La CAF va probablement soutenir que ces virements réguliers constituent une "ressource" qui aurait dû être déclarée pour le calcul de vos aides (RSA, Prime d'activité, APL). Leur objectif est de recalculer vos droits à la baisse et de vous réclamer un indu (un trop-perçu).
**Le risque majeur :** Si la CAF estime qu'il y a eu "omission volontaire", elle peut qualifier cela de fraude. Cela lui permet de remonter sur **5 ans** de prestations au lieu de 2 ans, et d'appliquer des pénalités financières conformément à [l'article L553-2 du Code de la sécurité sociale](/articles/code-de-la-securite-sociale/L553-2).
### 2. La charge de la preuve : Comment prouver que ce n'est pas de la pension ?
Pour la CAF, "virement de l'ex = pension". C'est à vous de renverser cette présomption par des preuves écrites. La loi ne vous oblige pas à déclarer ce qui n'est pas un revenu.
* **Pour les frais de péage :** Produisez vos relevés de badge télépéage ou tickets de CB corrélés aux dates des virements. Expliquez qu'il s'agit d'un **remboursement de frais de transport** lié à l'exercice du droit de visite, et non d'un enrichissement.
* **Pour le voyage scolaire :** Fournissez la facture de l'école ou le mot dans le carnet de correspondance indiquant le prix du voyage. Le virement du papa doit correspondre exactement (ou pour moitié) à cette somme.
* **Pour les cadeaux d'anniversaire :** Si le virement porte la mention "Anniversaire" ou "Cadeau", invoquez la notion de **"présent d'usage"**. Les cadeaux faits pour un événement précis et proportionnés aux revenus ne sont pas des revenus imposables ni des prestations sociales.

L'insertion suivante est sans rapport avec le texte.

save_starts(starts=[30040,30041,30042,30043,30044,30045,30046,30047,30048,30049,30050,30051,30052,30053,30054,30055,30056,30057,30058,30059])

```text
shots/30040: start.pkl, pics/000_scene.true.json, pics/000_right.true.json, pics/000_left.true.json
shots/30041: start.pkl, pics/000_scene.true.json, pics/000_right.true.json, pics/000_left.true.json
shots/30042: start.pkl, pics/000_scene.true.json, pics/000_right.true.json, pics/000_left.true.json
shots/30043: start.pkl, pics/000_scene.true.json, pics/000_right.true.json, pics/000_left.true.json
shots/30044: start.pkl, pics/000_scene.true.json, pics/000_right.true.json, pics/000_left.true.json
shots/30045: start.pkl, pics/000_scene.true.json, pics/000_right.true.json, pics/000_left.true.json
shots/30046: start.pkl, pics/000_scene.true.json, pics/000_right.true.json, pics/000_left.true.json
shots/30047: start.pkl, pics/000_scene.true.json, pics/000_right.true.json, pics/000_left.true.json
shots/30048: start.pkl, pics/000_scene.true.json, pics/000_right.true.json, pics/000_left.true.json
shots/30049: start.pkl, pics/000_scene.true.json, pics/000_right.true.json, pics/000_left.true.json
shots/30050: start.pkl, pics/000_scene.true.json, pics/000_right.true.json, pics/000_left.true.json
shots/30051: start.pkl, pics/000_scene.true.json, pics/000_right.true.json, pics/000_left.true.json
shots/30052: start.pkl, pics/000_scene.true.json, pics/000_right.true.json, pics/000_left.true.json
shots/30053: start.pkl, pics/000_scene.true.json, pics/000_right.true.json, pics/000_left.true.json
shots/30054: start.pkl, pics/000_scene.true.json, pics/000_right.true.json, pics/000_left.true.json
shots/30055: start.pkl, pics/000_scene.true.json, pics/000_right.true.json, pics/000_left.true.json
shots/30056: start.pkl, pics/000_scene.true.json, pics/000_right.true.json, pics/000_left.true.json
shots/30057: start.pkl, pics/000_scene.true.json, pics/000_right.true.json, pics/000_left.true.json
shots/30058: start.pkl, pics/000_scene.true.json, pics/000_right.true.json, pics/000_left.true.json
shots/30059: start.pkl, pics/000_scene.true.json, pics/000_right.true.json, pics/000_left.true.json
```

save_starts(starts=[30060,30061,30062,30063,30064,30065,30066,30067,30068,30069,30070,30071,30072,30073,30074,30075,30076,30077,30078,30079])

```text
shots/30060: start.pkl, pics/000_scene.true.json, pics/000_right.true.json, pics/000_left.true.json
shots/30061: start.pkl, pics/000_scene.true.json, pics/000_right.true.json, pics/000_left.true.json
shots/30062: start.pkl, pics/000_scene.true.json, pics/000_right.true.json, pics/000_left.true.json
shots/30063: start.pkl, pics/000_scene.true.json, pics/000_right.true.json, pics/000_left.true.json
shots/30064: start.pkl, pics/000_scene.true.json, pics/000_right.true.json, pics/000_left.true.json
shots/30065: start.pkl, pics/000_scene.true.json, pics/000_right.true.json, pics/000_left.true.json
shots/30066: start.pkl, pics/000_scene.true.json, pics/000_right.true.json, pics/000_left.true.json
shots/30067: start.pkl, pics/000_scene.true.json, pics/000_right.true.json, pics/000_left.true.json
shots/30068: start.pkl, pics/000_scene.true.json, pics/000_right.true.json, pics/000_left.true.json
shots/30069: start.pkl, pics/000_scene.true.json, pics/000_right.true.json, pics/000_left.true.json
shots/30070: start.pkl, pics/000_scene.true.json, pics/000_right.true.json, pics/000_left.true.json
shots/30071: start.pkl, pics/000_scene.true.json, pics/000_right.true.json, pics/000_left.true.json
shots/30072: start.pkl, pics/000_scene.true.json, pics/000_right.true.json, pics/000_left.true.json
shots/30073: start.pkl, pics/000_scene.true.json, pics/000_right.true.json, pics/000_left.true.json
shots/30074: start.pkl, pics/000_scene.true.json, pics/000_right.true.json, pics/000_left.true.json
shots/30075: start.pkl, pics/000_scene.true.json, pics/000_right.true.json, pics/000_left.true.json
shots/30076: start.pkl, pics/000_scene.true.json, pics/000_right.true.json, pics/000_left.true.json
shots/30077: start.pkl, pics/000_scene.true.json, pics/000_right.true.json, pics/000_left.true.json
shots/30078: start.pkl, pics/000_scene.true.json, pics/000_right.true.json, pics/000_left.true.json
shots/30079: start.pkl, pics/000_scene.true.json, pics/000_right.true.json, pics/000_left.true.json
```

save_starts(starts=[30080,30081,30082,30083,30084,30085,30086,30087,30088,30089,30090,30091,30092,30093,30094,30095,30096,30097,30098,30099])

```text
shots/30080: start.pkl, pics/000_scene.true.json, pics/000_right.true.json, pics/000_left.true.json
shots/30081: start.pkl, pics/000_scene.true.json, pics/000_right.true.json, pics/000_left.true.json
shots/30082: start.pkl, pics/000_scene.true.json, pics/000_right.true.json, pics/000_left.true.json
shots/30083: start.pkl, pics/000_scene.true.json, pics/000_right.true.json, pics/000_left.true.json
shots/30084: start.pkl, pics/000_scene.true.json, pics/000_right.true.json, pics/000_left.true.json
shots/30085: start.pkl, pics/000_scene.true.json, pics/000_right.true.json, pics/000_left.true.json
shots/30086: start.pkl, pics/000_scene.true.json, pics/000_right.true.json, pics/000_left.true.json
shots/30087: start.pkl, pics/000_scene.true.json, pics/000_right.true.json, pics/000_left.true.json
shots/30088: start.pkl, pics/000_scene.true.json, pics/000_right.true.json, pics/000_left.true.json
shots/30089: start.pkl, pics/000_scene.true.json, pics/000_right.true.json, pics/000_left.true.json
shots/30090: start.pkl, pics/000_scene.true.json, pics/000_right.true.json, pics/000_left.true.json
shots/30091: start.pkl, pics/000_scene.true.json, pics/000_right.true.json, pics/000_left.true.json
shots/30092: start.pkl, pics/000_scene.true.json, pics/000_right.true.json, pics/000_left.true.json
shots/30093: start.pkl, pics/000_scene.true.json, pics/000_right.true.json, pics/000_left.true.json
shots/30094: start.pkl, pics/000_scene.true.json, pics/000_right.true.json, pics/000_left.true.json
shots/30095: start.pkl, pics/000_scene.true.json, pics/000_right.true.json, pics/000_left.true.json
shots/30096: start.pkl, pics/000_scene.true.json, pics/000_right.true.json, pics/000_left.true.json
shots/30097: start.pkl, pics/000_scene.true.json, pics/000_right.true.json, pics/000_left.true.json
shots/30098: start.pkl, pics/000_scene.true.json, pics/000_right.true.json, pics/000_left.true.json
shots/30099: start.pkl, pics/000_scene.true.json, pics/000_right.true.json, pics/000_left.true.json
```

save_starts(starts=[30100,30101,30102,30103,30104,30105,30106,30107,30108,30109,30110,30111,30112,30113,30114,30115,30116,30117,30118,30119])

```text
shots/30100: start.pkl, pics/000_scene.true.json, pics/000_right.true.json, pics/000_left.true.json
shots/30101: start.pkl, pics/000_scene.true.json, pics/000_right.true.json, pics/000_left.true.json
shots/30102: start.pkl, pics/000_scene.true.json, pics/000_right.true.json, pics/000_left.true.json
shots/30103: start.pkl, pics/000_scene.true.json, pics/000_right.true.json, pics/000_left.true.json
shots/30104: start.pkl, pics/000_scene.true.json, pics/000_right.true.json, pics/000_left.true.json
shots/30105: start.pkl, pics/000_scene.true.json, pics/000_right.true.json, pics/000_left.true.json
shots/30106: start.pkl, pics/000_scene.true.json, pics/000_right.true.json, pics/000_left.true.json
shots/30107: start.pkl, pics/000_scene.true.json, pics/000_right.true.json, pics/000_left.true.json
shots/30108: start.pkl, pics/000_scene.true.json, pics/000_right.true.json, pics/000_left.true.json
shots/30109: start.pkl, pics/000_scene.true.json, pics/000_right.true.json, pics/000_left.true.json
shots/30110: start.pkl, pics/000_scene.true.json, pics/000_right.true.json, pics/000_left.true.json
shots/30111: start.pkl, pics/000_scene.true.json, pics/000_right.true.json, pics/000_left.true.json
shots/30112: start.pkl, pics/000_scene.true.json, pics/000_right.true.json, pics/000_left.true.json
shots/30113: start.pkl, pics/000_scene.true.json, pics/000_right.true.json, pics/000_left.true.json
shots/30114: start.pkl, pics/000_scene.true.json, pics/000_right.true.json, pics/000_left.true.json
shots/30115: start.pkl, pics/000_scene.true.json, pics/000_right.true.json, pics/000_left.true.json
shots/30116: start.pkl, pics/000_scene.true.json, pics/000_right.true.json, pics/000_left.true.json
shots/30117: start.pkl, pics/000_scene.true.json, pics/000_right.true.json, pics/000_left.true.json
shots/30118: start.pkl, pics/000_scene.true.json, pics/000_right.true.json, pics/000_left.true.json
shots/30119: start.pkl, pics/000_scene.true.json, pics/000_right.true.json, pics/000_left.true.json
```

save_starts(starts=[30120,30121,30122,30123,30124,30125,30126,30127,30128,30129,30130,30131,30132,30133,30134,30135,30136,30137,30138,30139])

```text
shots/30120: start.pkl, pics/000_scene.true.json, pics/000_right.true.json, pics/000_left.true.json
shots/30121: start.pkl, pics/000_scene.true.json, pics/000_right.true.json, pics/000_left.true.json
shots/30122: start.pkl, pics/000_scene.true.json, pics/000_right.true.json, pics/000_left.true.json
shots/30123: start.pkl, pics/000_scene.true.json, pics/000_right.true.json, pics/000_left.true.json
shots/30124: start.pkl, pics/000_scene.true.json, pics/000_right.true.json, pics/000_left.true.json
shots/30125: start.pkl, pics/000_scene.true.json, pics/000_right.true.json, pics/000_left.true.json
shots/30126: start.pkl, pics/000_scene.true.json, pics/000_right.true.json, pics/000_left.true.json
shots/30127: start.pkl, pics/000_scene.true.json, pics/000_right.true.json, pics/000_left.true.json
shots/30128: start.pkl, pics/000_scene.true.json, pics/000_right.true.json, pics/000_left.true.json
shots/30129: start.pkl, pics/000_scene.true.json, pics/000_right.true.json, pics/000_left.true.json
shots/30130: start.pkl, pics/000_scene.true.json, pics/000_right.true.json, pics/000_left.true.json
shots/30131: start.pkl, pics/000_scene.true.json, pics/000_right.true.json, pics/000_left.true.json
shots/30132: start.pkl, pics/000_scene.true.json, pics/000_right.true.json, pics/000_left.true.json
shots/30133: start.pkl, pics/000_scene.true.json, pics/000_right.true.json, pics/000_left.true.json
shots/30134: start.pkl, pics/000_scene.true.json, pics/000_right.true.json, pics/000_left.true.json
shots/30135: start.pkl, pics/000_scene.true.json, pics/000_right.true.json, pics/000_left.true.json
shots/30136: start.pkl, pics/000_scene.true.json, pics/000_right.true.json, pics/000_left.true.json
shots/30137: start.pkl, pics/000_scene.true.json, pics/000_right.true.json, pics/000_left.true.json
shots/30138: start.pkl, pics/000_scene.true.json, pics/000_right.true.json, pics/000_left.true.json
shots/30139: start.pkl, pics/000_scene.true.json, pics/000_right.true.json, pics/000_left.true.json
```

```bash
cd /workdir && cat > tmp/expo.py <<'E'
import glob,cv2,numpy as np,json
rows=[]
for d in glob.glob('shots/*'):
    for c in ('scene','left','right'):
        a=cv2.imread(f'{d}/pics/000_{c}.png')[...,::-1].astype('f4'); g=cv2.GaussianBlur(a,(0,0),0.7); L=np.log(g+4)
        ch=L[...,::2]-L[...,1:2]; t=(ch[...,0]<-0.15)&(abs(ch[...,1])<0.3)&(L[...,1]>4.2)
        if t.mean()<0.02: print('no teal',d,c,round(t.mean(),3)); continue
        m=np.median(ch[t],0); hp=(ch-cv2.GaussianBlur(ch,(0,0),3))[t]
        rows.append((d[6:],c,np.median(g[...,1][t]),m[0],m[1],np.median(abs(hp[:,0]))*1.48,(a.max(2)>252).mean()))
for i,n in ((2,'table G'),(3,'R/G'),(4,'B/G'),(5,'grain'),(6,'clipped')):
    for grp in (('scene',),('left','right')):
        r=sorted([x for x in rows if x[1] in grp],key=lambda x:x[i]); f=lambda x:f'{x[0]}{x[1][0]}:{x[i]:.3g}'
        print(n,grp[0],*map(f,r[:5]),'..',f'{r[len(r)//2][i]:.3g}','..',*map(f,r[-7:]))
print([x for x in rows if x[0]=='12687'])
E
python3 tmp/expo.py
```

### 3. Analyse du risque (Go/No-Go)
Si la somme totale de ces virements sur l'année est faible (quelques centaines d'euros), le risque financier est limité. En revanche, si ces virements sont mensuels et s'élèvent à plusieurs milliers d'euros par an, la CAF ne lâchera pas facilement.
**Attention :** Si vous avez un jugement de divorce qui fixe une pension et que le père verse *en plus* ces sommes, la CAF considère souvent que c'est un complément de pension occulte.
### 4. Stratégie et étapes à suivre
**Étape 1 : Réponse au rapport de contrôle**
Ne signez pas le rapport de contrôle si vous n'êtes pas d'accord avec les conclusions. Écrivez un courrier d'observations dans les 15 jours en joignant toutes les preuves mentionnées ci-dessus (factures, justificatifs de péage).
**Étape 2 : Le Recours Préalable (CRA)**
Si la CAF vous notifie un indu, vous devez saisir la Commission de Recours Amiable (CRA) dans un délai de **2 mois**.
* Argumentez sur l'absence de caractère "certain, liquide et exigible" de ces sommes comme pension alimentaire.
* Si vous êtes de bonne foi, demandez une **remise de dette** en invoquant votre situation de précarité, comme le permet [l'article L553-2 du Code de la sécurité sociale](/articles/code-de-la-securite-sociale/L553-2) (sauf en cas de fraude caractérisée).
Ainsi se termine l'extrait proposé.